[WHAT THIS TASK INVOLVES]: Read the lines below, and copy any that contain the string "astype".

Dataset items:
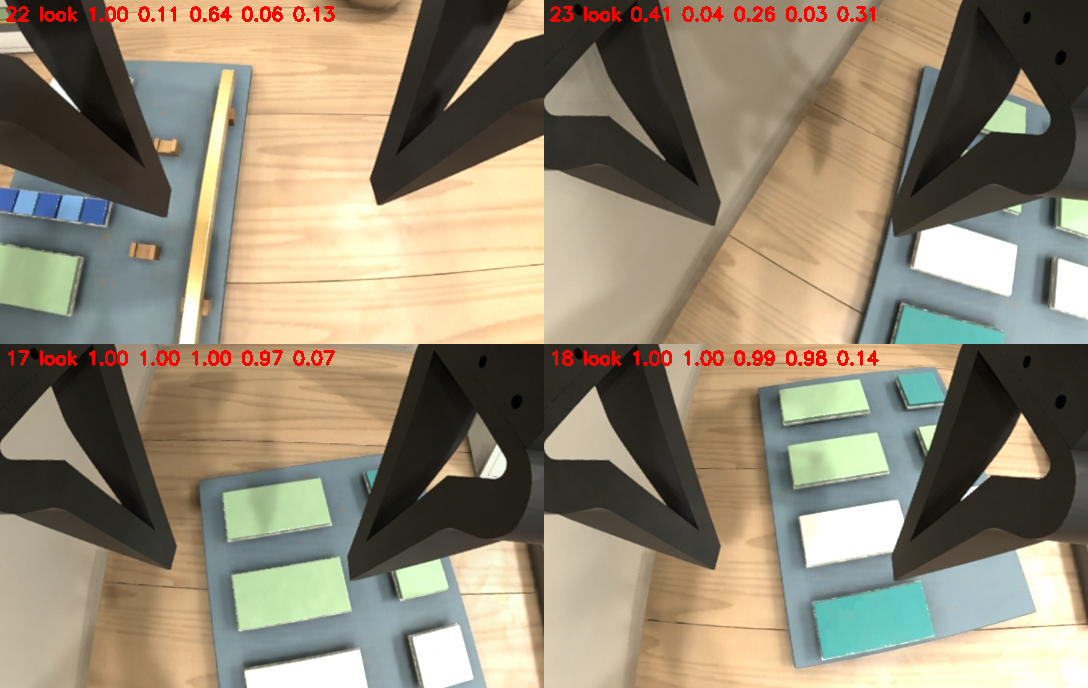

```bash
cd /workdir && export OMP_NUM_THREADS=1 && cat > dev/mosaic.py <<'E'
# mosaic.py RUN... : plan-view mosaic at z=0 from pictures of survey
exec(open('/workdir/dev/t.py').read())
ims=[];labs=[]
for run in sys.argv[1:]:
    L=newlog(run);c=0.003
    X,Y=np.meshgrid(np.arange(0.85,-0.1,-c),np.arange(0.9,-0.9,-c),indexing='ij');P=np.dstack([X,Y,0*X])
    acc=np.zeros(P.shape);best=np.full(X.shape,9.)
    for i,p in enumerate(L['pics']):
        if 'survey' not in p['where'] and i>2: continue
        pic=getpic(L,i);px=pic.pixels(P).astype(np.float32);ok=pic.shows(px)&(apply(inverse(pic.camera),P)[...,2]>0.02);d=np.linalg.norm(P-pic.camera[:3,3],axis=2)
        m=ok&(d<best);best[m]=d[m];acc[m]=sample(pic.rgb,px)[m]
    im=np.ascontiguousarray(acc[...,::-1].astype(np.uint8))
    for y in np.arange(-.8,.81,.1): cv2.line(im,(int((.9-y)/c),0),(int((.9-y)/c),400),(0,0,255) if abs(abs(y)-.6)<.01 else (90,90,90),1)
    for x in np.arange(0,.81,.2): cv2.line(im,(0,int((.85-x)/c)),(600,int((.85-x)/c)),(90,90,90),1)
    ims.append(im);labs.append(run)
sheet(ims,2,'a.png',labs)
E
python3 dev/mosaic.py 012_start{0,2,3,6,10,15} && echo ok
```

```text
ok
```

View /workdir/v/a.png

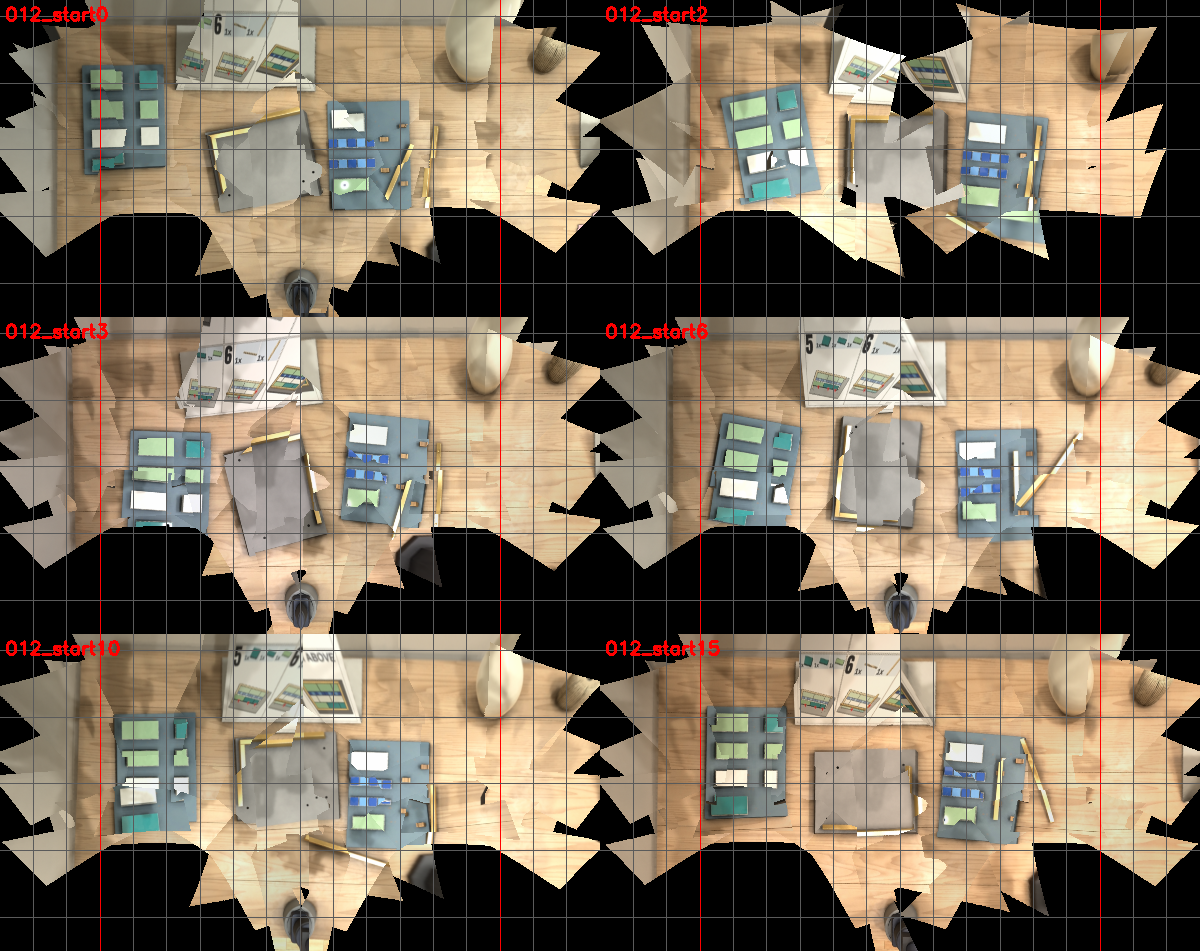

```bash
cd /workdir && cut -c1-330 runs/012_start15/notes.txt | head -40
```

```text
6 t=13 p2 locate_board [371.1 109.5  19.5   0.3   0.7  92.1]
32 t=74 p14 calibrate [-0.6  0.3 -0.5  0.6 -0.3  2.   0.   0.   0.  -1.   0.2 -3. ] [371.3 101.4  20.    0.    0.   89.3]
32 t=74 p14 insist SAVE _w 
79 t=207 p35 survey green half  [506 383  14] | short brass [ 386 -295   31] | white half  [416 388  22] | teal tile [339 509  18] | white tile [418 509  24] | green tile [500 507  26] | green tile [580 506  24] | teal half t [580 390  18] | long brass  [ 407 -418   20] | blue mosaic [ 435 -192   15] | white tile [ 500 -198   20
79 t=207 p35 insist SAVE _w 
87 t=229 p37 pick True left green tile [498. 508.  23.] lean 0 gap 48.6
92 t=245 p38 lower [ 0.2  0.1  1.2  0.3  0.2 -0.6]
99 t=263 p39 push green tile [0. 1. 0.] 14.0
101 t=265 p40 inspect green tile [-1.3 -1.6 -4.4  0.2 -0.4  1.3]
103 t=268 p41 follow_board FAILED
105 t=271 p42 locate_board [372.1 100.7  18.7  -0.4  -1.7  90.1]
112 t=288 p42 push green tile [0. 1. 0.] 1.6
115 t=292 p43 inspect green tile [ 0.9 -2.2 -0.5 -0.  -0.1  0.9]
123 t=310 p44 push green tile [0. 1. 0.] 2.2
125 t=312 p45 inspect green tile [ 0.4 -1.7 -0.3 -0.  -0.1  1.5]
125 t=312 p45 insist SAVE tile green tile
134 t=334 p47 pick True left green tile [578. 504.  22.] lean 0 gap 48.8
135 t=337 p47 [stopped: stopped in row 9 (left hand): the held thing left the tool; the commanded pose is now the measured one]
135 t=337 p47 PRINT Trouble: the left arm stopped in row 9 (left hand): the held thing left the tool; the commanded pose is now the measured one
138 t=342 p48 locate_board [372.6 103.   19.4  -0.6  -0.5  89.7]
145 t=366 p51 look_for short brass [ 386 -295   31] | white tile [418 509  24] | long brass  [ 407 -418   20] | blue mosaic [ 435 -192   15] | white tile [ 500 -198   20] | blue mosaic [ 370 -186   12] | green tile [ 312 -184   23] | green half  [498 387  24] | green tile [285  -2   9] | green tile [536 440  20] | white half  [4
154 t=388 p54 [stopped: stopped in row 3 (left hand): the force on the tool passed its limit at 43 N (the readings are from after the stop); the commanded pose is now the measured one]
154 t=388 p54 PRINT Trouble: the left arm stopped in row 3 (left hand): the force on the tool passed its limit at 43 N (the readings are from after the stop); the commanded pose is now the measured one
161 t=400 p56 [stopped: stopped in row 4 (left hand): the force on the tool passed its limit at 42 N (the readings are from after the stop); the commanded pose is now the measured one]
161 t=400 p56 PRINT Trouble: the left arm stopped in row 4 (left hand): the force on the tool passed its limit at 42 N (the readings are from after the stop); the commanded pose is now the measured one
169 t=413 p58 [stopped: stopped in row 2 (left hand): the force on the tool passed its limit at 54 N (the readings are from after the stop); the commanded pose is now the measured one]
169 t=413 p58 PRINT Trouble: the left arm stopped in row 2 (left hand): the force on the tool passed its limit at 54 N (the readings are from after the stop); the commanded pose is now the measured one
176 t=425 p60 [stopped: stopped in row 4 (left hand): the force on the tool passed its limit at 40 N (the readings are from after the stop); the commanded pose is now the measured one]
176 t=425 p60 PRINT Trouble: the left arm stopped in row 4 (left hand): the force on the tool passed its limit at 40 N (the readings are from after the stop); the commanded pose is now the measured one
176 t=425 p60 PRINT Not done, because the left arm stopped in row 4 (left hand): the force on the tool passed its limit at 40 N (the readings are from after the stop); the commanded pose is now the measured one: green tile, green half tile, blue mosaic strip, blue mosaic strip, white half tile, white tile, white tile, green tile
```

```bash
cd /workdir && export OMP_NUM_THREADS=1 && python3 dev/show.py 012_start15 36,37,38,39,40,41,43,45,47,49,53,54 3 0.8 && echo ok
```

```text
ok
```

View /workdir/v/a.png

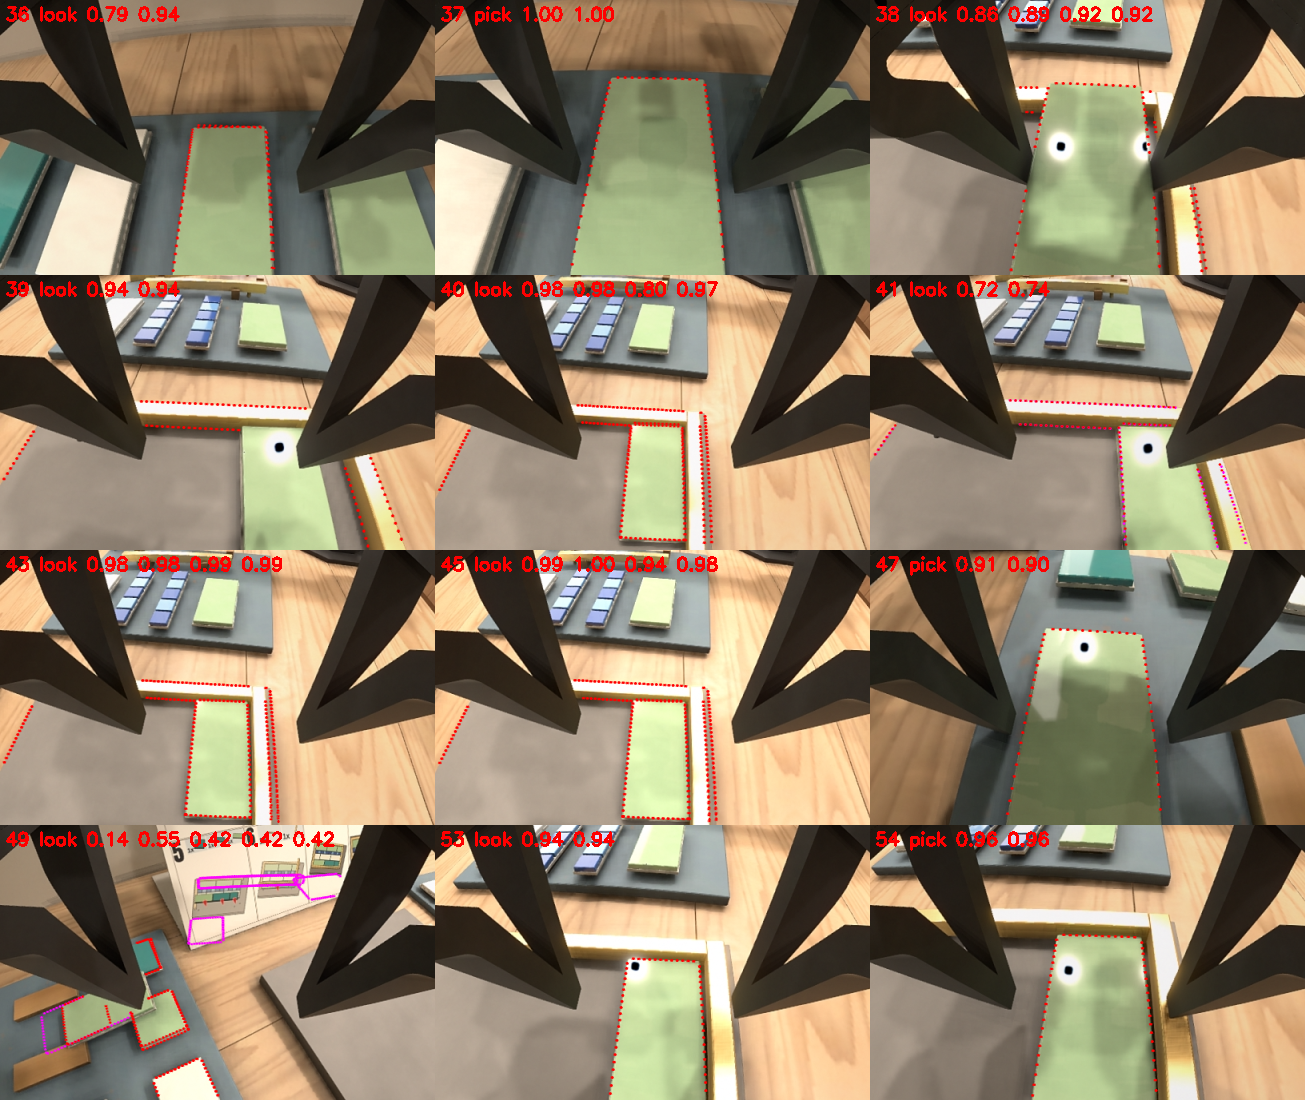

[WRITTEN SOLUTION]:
        pic=getpic(L,i);px=pic.pixels(P).astype(np.float32);ok=pic.shows(px)&(apply(inverse(pic.camera),P)[...,2]>0.02);d=np.linalg.norm(P-pic.camera[:3,3],axis=2)
    im=np.ascontiguousarray(acc[...,::-1].astype(np.uint8))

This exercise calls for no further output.